In Francia si festeggia con dell’ottima cucina, champagne, ostriche e lumache; in Inghilterra si usa fare giochi di gruppo in famiglia dopo il cenone a base di tacchino e pudding.

in Spagna, a Capodanno mangiano l’uva ad ogni rintocco della mezzanotte per augurare felicità e ricchezza, inoltre si deliziano con le famose “bunuelos”, delle sfogliatine dolci, molto buone che arricchiscono l’anno di bontà.

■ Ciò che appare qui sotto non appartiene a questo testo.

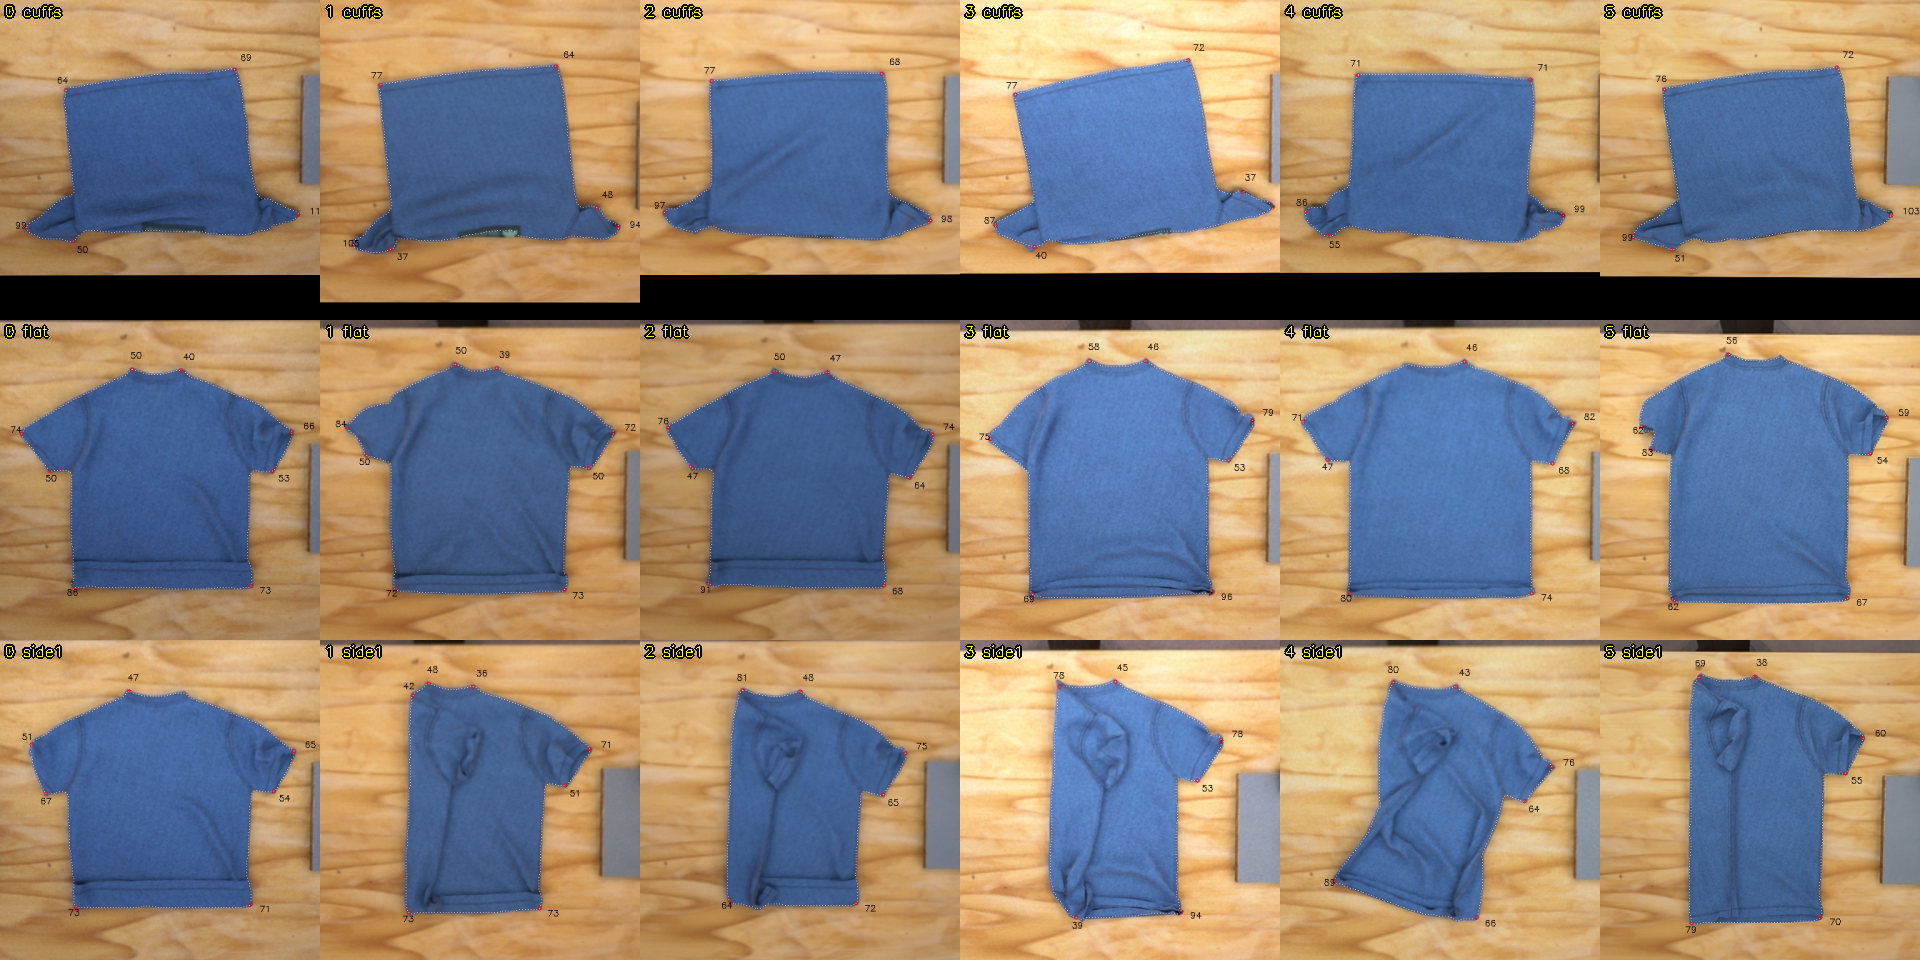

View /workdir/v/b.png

In Germania è quasi Carnevale, nel senso che la tradizione vuole che l’ultimo dell’anno si festeggi in maschera, brindando con un drink alternativo fatto di rum, cannella, vino e chiodi di garofano. In alcune zone si mangiano le aringhe affumicate.

In Asia
Il Giappone aspetta con ansia il nuovo anno, qui il Capodanno e i suoi festeggiamenti durano per 3 giorni consecutivi. Le donne devono dedicarsi alla pulizia della casa, perchè va cacciato via il vecchio per preparare la casa al nuovo anno e a ciò che porterà di buono. Le case vanno adornate per l’ultimo dell’anno con decorazioni in bambù, rami di pino e altri soggetti sempre in stile nature. Si brinda con il sakè e si ci reca nei templi per purificarsi dai peccati, grazie al suono dei 108 gong per festeggiare il nuovo anno.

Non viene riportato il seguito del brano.